The political and ethical challenge is of course even greater for the poorer countries of the South. To pursue the "neo-liberal" pathway, the political issue of unfair international trade terms, the economic issue of reduced surplus, and the managerial issue of prioritizing scarce resources pose major obstacles to the goals of economic development and income redistribution. In the second pathway, that of the welfare state, such countries must establish, cultivate, and consolidate strong governmental institutions. History and political economy have proven how difficult this can be.

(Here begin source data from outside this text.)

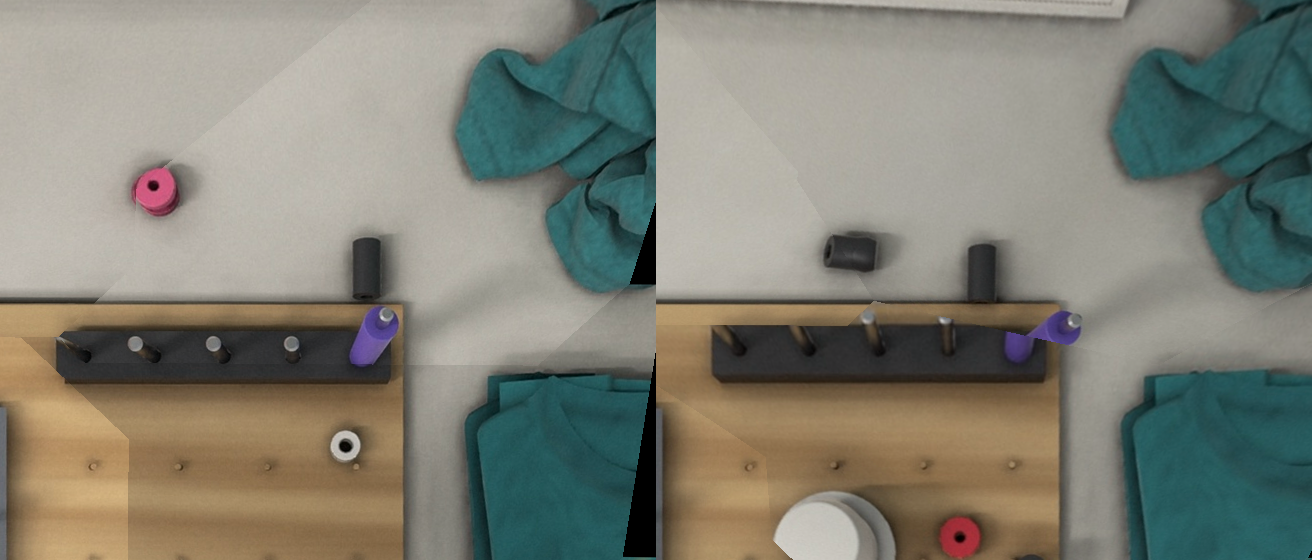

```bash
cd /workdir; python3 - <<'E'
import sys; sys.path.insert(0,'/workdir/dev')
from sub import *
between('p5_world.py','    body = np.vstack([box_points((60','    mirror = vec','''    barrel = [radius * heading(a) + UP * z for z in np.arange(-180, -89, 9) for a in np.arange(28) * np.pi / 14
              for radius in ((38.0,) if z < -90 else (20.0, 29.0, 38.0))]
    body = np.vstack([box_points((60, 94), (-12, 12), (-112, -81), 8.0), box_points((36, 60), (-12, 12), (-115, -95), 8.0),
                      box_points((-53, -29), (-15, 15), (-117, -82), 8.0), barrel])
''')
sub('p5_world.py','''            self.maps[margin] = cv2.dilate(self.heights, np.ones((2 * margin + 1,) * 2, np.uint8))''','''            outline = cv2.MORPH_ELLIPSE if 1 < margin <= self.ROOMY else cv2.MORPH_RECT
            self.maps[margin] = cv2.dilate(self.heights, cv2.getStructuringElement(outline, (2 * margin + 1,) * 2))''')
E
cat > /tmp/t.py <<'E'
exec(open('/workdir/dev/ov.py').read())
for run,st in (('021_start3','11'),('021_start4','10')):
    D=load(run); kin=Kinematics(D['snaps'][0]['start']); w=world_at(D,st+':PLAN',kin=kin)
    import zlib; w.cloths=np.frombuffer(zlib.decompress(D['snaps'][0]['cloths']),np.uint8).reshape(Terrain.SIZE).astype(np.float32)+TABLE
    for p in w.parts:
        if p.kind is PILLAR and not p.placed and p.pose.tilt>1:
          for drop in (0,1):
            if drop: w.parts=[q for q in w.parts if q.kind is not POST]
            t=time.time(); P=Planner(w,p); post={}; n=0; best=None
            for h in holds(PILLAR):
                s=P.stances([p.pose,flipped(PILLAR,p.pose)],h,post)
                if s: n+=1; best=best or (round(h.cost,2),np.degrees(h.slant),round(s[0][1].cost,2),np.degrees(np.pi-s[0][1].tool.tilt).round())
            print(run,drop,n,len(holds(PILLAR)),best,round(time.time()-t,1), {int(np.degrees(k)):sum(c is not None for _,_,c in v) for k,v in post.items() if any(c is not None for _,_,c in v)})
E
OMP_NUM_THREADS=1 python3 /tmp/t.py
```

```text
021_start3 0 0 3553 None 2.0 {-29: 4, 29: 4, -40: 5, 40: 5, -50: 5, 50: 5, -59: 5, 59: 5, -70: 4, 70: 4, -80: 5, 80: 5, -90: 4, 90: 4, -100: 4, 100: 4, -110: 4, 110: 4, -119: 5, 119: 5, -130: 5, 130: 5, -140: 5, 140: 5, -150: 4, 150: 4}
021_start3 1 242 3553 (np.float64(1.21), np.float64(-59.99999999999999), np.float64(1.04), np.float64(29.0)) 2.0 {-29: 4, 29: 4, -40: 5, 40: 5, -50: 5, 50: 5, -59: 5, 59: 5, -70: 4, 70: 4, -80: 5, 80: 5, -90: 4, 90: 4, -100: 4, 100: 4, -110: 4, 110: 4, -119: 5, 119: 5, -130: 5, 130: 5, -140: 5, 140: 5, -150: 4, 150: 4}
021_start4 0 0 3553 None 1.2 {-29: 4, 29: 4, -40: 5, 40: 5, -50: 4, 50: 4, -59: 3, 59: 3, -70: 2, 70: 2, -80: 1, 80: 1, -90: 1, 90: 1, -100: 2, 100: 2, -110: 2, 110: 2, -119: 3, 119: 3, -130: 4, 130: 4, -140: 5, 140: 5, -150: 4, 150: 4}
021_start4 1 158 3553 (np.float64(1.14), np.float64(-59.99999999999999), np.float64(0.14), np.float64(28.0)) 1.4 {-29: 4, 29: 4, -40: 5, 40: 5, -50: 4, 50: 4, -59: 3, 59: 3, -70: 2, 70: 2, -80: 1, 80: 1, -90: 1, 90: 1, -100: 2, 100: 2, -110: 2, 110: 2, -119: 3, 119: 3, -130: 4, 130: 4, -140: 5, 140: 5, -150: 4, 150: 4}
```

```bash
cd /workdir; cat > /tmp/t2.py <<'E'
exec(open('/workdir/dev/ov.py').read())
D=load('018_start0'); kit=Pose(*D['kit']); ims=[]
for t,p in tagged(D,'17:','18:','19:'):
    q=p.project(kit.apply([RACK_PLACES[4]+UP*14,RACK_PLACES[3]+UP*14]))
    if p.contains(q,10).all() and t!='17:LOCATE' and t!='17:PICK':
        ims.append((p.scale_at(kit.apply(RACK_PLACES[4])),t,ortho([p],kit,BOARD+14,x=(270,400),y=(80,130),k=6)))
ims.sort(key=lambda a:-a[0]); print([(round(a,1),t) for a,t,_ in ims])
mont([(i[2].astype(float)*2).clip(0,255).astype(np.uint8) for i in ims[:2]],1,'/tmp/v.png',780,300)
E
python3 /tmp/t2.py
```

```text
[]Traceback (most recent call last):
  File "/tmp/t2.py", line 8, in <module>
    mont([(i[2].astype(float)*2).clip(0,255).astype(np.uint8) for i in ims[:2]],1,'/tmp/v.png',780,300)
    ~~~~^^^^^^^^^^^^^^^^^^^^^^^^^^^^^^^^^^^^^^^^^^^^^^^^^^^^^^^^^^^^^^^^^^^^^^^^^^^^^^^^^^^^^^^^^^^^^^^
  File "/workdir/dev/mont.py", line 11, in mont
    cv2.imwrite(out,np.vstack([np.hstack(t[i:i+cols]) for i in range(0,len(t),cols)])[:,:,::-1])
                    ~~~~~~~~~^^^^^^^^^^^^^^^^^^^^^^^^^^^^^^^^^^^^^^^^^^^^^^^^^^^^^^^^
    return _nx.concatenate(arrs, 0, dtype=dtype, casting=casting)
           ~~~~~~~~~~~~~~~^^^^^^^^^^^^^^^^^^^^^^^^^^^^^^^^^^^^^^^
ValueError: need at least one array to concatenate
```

Whatever the obstacles, this analysis suggests that health equity is not just a matter of ethics. It does not make sense to rely on the good will and good intentions of precisely those--countries, enterprises, institutions, and social groups--who profit from the status quo. Recent financial scandals and brutal economic competition have demonstrated that the blend of profit and ethics, though theoretically viable, can easily become a problematic matter.
Equity in health, even more than in other realms of human life, can only be achieved by giving voice and power to those who at present are voiceless and lack access to political systems and economic structures. This can be achieved through the many possible forms of citizenship and democratic participation in the management and government of public health systems. To our understanding, any market solutions for health care inevitably lead to more inequity in health. And in the end, the answer to health equity is less likely to be found in a "new bioethics"--whatever its philosophical foundations--than in a "new biopolitics," one that truly empowers those who have heretofore been powerless.
Naomar Almeida Filho and Ichiro Kawachi are, respectively, visiting professor and associate professor at the Harvard Center for Society and Health at the Harvard (University) School of Public Health.